Figure 10. Giorgio de Chirico, “L’énigme d’un après-midi d’automne” [The enigma of an autumn afternoon], 1909. Oil on canvas, 17 3/4 x 23 5/8 in. (45 x 60 cm). Private Collection.
Figure 11. Giorgio de Chirico, “Mystère et mélancolie d’une rue” [Mystery and melancholy of a street], 1914. Oil on canvas, 34 1/4 x 28 1/8 in. (87 x 71.5 cm). Private Collection.

In Savinio’s paintings it is comparatively difficult to find shadows as plastic and tightly geometrical, or shadows used for expressive and psychological purposes. Paradoxically, all that is represented, even if there is an intense light source – as in the painting Les rois mages (The wise man, 1929; figure 12), which features a platform full of colorful objects, including the Star of David, flying over the desert – does not cast or carry shadows to enhance the illusionistic perspective or for symbolic purposes.

Figure 12. Alberto Savinio, “Les rois mages” [The wise men], 1929. Oil on canvas, 35 1/2 x 46 in. (90 x 117 cm). MART – Museo di Arte Moderna e Contemporanea di Trento e Rovereto.

“But is there a difference, basically, from one shadow to another?” asked Savinio, seriously, in a post-World War II piece of writing.32 The objects, but also the figures, in his paintings appear rather “stripped” of their shadows – for example in the Baconian Atlante (Atlas, 1927; figure 13) or in Senza titolo ­– Couple et enfant – with the effect of photographic overexposure or collage defeating, as intended by Savinio, “the cloud of chiaroscuro,” thus “to clean them of the rhetoric, theatricality, vulgarity of the carried shadow.”

Figure 13. Alberto Savinio, “Atlante” [Atlas], 1927. Oil on canvas, 28 x 35 13/16 in. (71 x 91 cm). Private Collection.

So did his friend the painter “R.” – no better identified – and so did Giotto, who, in order that the “immortality conditions” of things and figures might be preserved, did not paint the shadows of bodies.

The superstitious Savinio limited himself to discretely suggesting the double through the presence of various poetic surrogates, such as the “wind/soul”33 that shakes curtains or makes the most unexpected of objects vibrate, or more incisively, in the impersonation of numerous alter egos. In his paintings of the late twenties, Savinio experimented with the doubling of naked bodies (Les Dioscures [The Dioscuri, 1929], Le Retour [The return, 1929]; figures 14–15), and also their melting together (Oreste e Pilade [Orestes and Pylades, 1930], Les ennemies de l’Olympe [The enemies of Olympus, 1929]; figure 16).
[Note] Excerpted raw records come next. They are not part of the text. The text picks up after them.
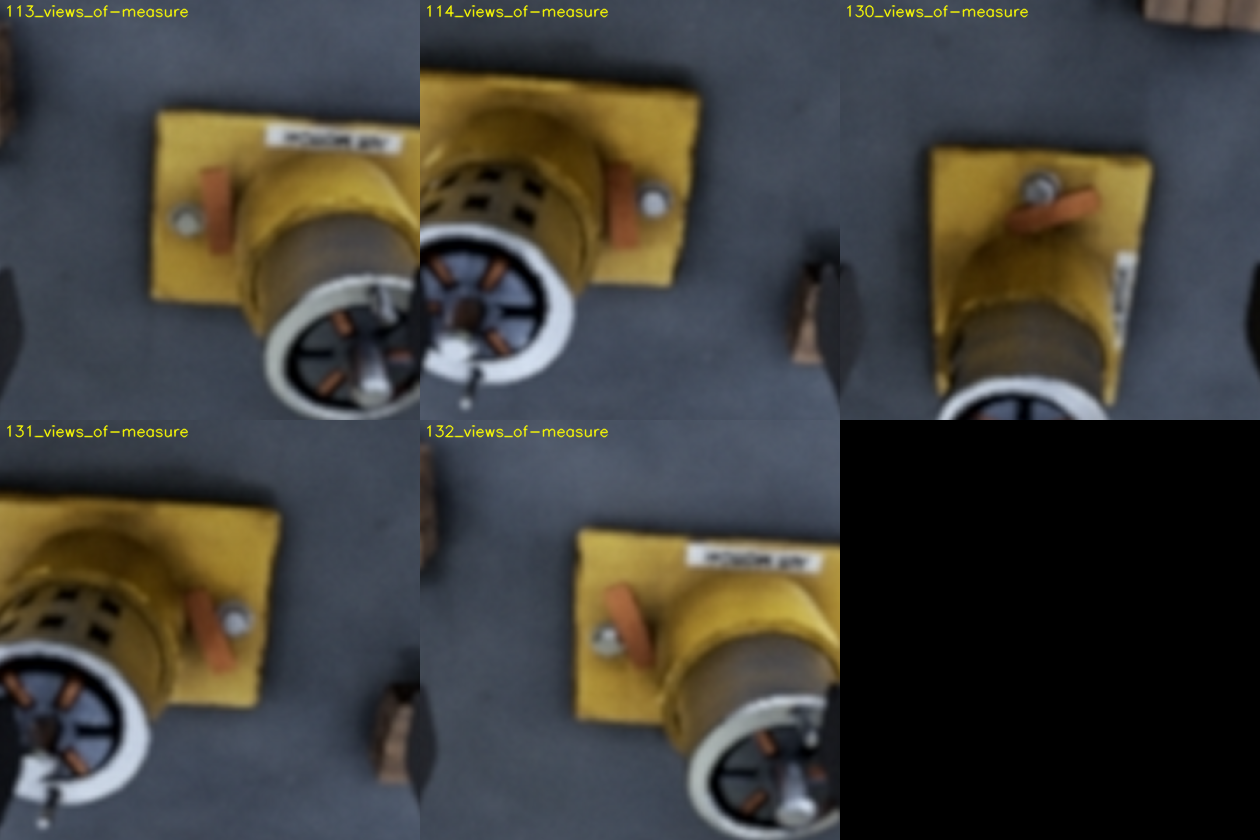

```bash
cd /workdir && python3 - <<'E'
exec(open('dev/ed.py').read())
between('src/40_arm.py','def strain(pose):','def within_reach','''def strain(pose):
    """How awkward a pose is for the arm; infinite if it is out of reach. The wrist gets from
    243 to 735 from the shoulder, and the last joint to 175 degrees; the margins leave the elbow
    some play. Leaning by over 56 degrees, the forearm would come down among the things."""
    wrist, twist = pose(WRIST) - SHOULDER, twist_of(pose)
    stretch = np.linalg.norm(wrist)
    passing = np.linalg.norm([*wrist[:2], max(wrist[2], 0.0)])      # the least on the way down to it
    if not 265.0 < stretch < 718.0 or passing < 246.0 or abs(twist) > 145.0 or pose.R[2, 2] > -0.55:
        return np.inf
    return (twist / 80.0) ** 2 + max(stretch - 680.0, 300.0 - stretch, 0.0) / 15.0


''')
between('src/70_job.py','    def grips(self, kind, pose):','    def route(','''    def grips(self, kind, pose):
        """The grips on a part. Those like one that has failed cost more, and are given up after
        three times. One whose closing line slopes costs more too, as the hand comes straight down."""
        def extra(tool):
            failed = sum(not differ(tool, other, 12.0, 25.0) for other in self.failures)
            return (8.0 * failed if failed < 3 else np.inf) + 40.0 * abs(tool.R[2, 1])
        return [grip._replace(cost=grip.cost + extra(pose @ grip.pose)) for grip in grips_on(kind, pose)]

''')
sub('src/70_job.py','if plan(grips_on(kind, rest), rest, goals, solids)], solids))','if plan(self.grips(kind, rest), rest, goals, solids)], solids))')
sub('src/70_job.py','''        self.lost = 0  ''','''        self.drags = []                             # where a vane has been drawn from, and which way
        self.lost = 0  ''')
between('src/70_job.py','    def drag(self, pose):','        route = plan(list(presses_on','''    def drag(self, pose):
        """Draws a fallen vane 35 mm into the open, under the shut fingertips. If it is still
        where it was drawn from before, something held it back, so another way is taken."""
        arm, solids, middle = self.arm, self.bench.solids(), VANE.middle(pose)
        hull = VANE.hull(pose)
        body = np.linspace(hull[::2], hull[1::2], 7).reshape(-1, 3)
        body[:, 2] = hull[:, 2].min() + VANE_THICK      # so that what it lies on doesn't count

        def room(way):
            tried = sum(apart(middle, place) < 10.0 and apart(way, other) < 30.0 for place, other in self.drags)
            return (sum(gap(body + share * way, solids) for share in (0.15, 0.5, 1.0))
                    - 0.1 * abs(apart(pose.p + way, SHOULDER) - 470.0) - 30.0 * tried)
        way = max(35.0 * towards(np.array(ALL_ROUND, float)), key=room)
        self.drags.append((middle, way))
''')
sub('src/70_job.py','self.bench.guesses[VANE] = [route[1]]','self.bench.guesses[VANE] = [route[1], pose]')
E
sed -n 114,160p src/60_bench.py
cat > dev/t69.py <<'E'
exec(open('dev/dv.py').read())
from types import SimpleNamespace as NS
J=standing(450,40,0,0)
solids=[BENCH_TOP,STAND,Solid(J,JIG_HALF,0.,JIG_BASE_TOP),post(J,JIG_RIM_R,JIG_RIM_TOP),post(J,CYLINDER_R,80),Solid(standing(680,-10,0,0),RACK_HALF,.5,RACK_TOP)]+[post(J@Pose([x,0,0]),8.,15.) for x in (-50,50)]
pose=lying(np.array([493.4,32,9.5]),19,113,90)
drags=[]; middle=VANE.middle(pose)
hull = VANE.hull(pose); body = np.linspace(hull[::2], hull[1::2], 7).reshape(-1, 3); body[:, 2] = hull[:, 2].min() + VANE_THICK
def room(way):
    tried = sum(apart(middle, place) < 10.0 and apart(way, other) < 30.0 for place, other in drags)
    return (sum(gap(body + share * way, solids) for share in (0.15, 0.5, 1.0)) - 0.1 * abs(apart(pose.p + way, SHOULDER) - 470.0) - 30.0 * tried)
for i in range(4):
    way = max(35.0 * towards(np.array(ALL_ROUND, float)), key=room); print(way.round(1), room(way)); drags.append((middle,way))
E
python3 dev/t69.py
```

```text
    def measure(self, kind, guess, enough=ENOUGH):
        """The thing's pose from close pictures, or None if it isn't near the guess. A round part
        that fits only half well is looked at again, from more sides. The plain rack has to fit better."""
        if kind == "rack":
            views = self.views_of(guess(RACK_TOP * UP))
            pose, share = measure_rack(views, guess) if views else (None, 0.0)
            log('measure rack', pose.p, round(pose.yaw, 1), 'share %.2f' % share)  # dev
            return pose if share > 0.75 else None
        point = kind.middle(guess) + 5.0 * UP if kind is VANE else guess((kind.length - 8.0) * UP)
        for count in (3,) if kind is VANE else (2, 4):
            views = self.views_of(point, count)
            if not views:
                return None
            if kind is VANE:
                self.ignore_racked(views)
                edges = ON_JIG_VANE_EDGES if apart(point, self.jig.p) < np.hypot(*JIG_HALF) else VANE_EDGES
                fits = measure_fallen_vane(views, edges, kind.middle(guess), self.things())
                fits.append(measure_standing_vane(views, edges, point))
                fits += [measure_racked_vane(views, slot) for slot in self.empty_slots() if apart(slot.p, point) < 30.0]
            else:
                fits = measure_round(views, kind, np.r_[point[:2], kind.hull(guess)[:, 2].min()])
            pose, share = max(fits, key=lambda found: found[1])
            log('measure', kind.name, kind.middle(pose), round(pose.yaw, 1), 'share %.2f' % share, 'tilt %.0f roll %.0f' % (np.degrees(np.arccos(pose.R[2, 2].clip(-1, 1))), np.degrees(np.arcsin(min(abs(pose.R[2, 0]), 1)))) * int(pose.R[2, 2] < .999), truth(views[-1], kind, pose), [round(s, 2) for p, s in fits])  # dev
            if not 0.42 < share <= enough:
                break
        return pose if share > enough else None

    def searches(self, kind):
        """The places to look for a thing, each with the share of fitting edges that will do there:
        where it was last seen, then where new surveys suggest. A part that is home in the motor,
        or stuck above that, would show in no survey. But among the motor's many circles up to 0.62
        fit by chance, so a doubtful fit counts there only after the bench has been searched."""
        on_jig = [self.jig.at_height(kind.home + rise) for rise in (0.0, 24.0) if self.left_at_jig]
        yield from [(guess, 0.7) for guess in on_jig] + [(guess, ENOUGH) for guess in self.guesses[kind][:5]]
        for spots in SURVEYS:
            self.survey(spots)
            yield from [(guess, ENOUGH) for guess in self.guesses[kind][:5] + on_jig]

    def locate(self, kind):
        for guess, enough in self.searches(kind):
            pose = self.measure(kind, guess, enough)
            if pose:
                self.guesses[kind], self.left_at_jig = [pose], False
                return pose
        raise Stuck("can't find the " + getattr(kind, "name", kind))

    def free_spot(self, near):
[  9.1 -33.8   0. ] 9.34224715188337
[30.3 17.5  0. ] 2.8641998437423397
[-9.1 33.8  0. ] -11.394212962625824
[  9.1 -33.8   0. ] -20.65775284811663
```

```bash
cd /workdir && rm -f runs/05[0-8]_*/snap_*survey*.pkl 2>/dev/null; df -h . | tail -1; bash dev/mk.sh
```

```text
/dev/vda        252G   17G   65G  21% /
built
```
Figure 14. Alberto Savinio, “Les Dioscures” [The Dioscuri], 1929. Oil on canvas, 25 1/2 x 21 5/6 in. (64.7 x 54.1 cm). Private Collection.
Figure 15. Alberto Savinio, “Le Retour” [The return], 1929. Oil on canvas, 25 9/16 x 21 1/4 in. (65 x 54 cm). Private Collection.
Figure 16. Alberto Savinio, “Les ennemies de l’Olympe” [The enemies of Olympus], 1929. Oil on canvas, 25 9/16 x 21 1/4 in. (65 x 54 cm). Private Collection.
 

In his later images, and especially in the portraits of the late thirties and forties, in proximity to the Second World War, the double conveys an increasingly declared intellectual discomfort. It oscillates between, on the one hand, the incommunicability of different personality traits and the loss of an individual’s identity and vanity, and, on the other, the impermanence of the whole, as can be seen in contemporaneous writings by Savinio. Particularly relevant here is the penetrating Autoritratto in forma di gufo (Self-portrait as an owl, 1936; figure 17), which picture reveals Savinio’s obscure role as the nocturnal bird par excellence in an eighteenth-century habit.

Figure 17. Alberto Savinio, “Autoritratto in forma di gufo” [Self-Portrait as an owl], 1936. Tempera and charcoal on paper applied on plywood, 27 1/2 x 19 11/16 in. (70 x 50 cm). GAM – Galleria Civica d’Arte Moderna e Contemporanea, Turin.

In other late canvases, duplicity embodies precise evocations of death, as in L’anatomico (The anatomical, 1951; figure 18), a portrait of Elvio Cecchi, the artist’s doctor, which elaborates on Böcklinian suggestions from his famous self-portrait with death; or duplicity looks like a good-natured and luminous ghost, as in Doppio ritratto di Sante Astaldi (Double-portrait of Sante Astaldi, 1950; figure 19), especially when compared to the mysterious “double” portrait of his friend the professor Roger Lacombe, from twenty years before (figure 20).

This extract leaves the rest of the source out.